Nanaimo’s Recent Tax Sale
Ron Bolin: Oct. 1, 2011
It may be appropriate for the City to assist homeowners who live in their homes and have been unable to pay their property taxes for three years to give those owners an extra year to come up with those taxes by purchasing them in a tax sale. But what about those who use the system as a means of relatively cheap financing for their business ventures? I do not know which other of those properties the City saved from private sale are rental properties or speculative land developments. I do know that two large pieces of the Cable Bay/Oceanview development are among them. While it may be in our community interest to assist live-in homeowner citizens with an extra year at minimal cost, do we owe the same compassion to out-of-town landlords and developers?

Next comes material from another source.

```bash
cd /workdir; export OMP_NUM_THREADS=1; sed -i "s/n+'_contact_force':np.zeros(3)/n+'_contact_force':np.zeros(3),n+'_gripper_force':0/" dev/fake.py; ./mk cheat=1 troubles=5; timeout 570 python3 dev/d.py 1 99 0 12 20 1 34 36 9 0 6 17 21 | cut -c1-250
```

The properties in immediate question are 1170 and 1270 Phoenix Way and lie immediately below Joan Point Park. In 2011 the 60.51 acres of 1170 Phoenix Way was assessed at $2,398,000 and the 90.6 acres of 1270 Phoenix Way was assessed at $3,452,000. The City purchased these two properties for the upset price of $100,848.74. Within a year, the owner(s) can repatriate these lands which are assessed at $5,850,000 for that $101,000 upset cost. I don’t know the current cost of risk capital, but I expect it is significantly greater, else why go to tax sale. If the City is to bid on such commercial property, its bid should be related to its commercial value. Making a significant bid seems to provide an opportunity to either make a significant return for City on the amount taxpayers have invested in the delinquent taxes or, alternatively, to acquire land for a city land bank at modest cost to the taxpayers. Either is preferable to taxpayer support for what amounts to a low interest loan program for commercial land owners.